O gerenciamento de crise deve ser entendido como uma ação de comunicação para prevenção, controle e acompanhamento, sendo necessário o investimento em planejamento.

É preciso estudar a organização e elaborar medidas capazes de defendê-la em circunstâncias pouco amistosas, seja em relação a seus serviços e/ou produtos ou à sua imagem institucional.

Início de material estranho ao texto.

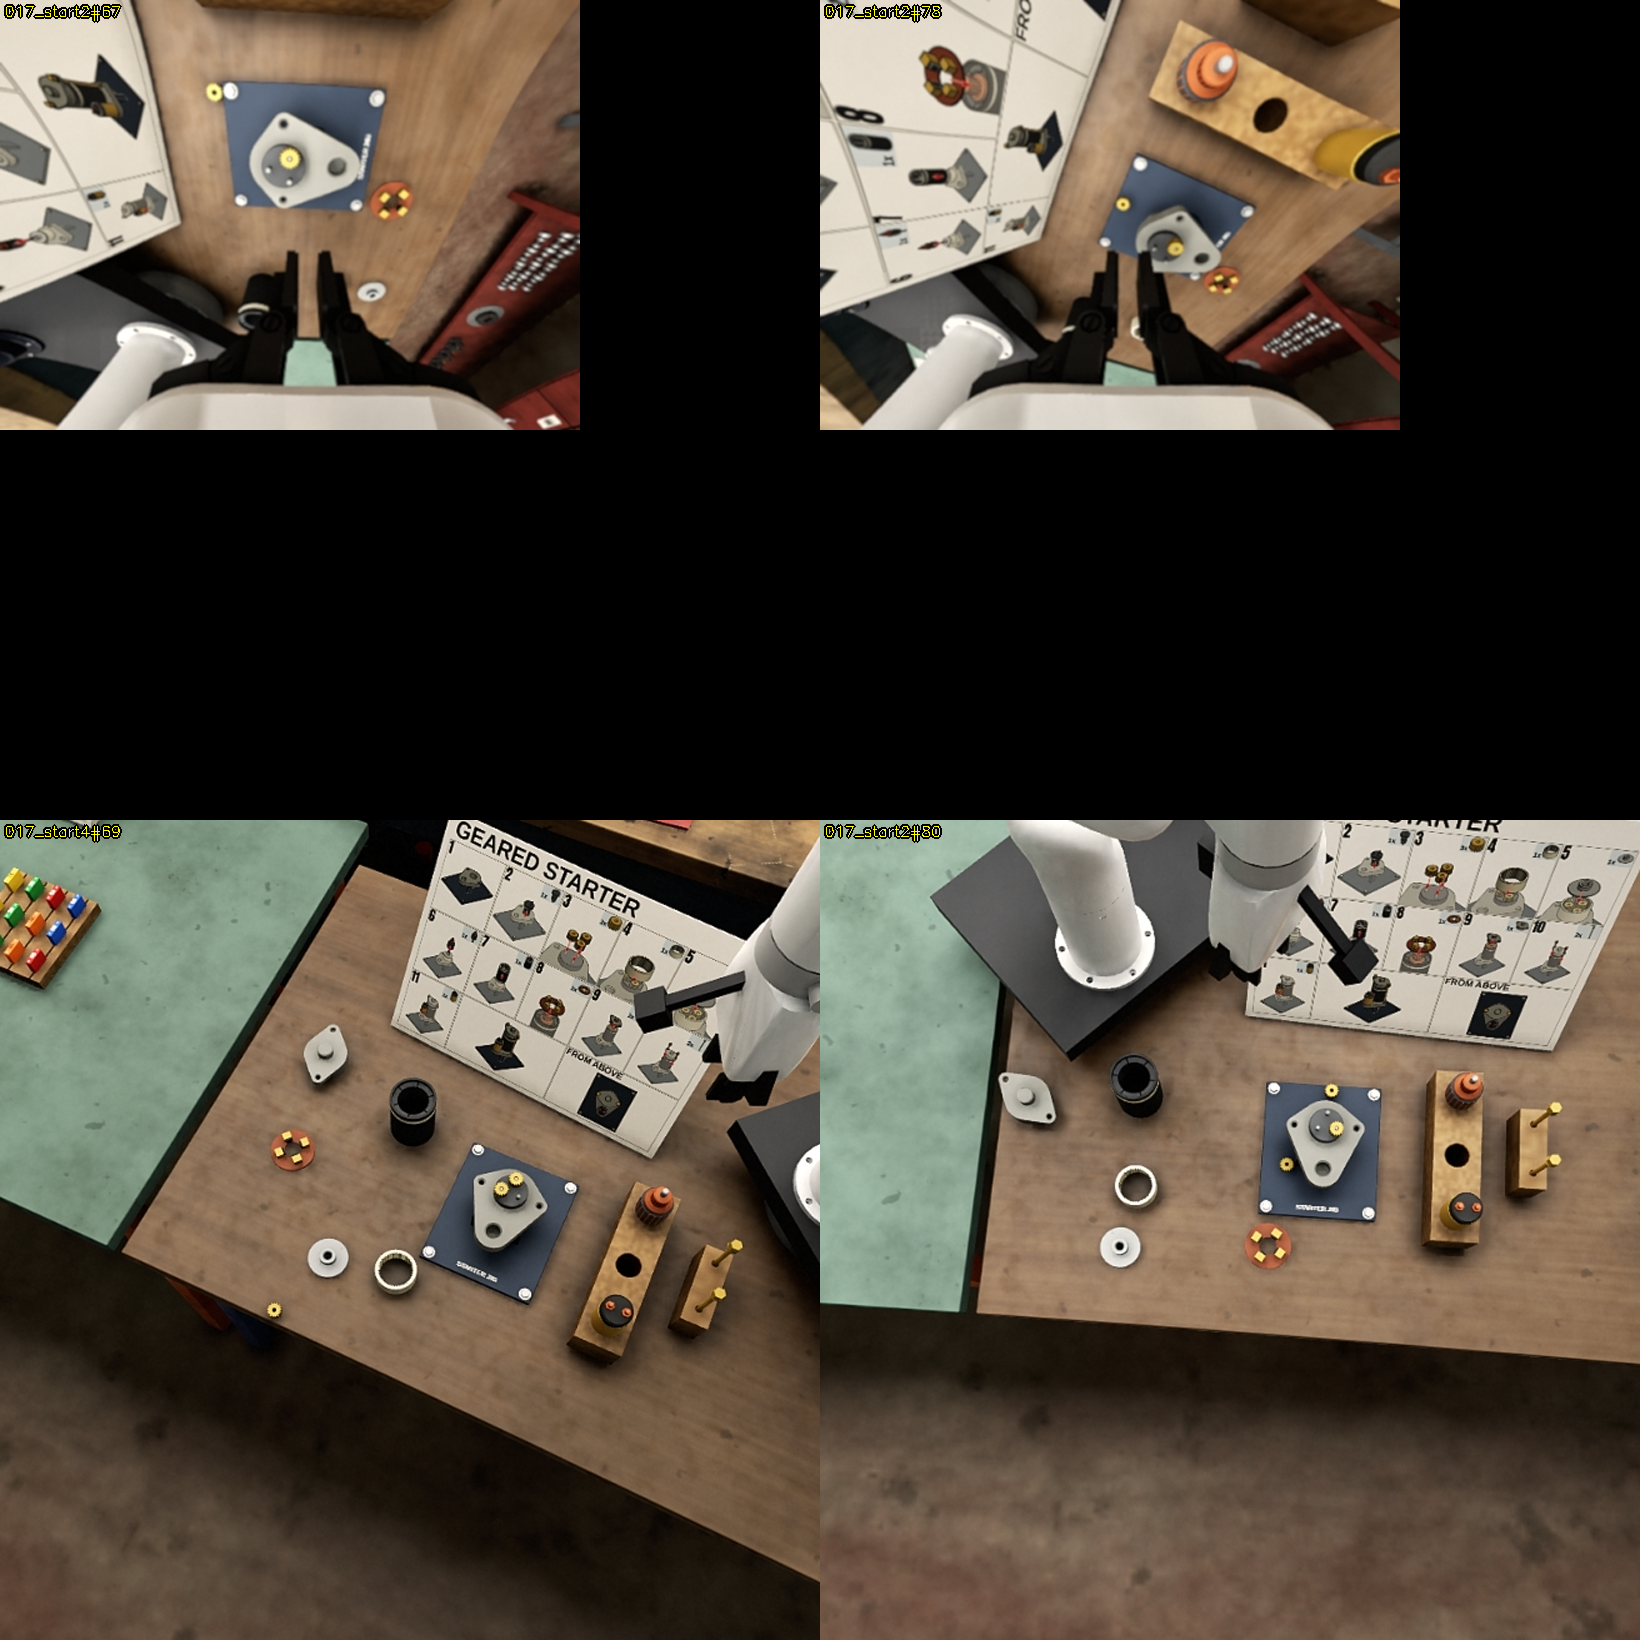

As crises não são meramente problemas, nem conflitos que acontecem diariamente nas organizações. Crise é um acontecimento que envolve falhas, que gera aflição geral, situações de desgaste de relacionamentos, fato que acontece subitamente, ameaçando a imagem organizacional, os negócios e podendo acarretar grandes perdas financeiras.

Assim, o planejamento, seja ele para qual situação for, é um ato de antecipar possibilidades e verificar, apontar quais as melhores medidas a serem tomadas no futuro. E deve ser compatível com a cultura e filosofia organizacional. Quando a organização não possui, em sua cultura, programas para administrar crises, terá de realizar mudanças, às vezes custosas, para se adaptar à necessidade de proteção de seu patrimônio tangível e intangível.

Hoje, no país, economicamente, há uma crise e um dos tópicos mais importantes que se deve ressaltar é a falta de confiança no produto nacional gerada por um mercado cada vez mais competitivo e uma formação profissional cada vez mais duvidosa. Além disso, as condições internas do país são extremamente desmotivadoras.

Os encargos são brutais e a capacidade do governo em evitar a sonegação aumenta dia a dia. Assim sendo, a vida do empresário nacional requer um jogo de cintura e uma capacidade empreendedora inimaginável em um passado recente.

A pergunta que fica: só vão sobreviver as empresas que buscarem se modernizar, não só os seus equipamentos, mas também na sua forma de gerir o seu negócio? A entrada de produtos estrangeiros a preços impensáveis até há pouco tempo aponta, de forma definitiva, a vulnerabilidade nacional.

Foi-se o tempo em que somente a expertise era necessária para uma empresa progredir. Uma boa visão de mercado, avaliação da necessidade de importar matéria prima, buscar formas de produção mais competitivas são questões de máxima relevância. A expressão, 'faço isso há 30 anos e agora querem me ensinar como fazer' não tem mais espaço em nosso contexto atual. Mudar significa sobreviver.

Outro ponto é que nem todos os profissionais ou empresas que disponibilizam seus serviços seguem um código de ética digno. Por vezes, até acreditam estar capacitados, mas a qualidade entregue deixa muito a desejar e as consequências podem ser bem prejudiciais.

Assim, desenvolver fornecedores se torna, a cada dia, uma necessidade premente. Fornecedores, não só de matéria prima, mas também de serviços. Cada vez mais se fundamenta a importância de se ter uma boa estratégia, formas adequadas de implantação, uma boa comunicação e muitas outras necessidades que o cenário de crise atual impõe e que antes passavam despercebidas ou eram tratadas como irrelevantes.

Em suma, as empresas, de uma maneira geral, devem estar sempre preparadas para possíveis crises, e que o plano de gerenciamento de crises precisa ter conformidade com a necessidade da organização e sua realidade. Esse é um cuidado não só com o patrimônio da organização, mas com todos os relacionamentos de suas esferas sociais e funcionais.

Em meio a um mercado competitivo, onde as mínimas diferenças podem gerar grandes resultados, investir somente em tecnologias de última geração não é o suficiente, pode ser arriscado. Investir em informação e relacionamentos com os públicos garante credibilidade. E em momentos de crise é fundamental tê-la, pois a boa vontade do público afetado torna-se crucial para superar tal situação.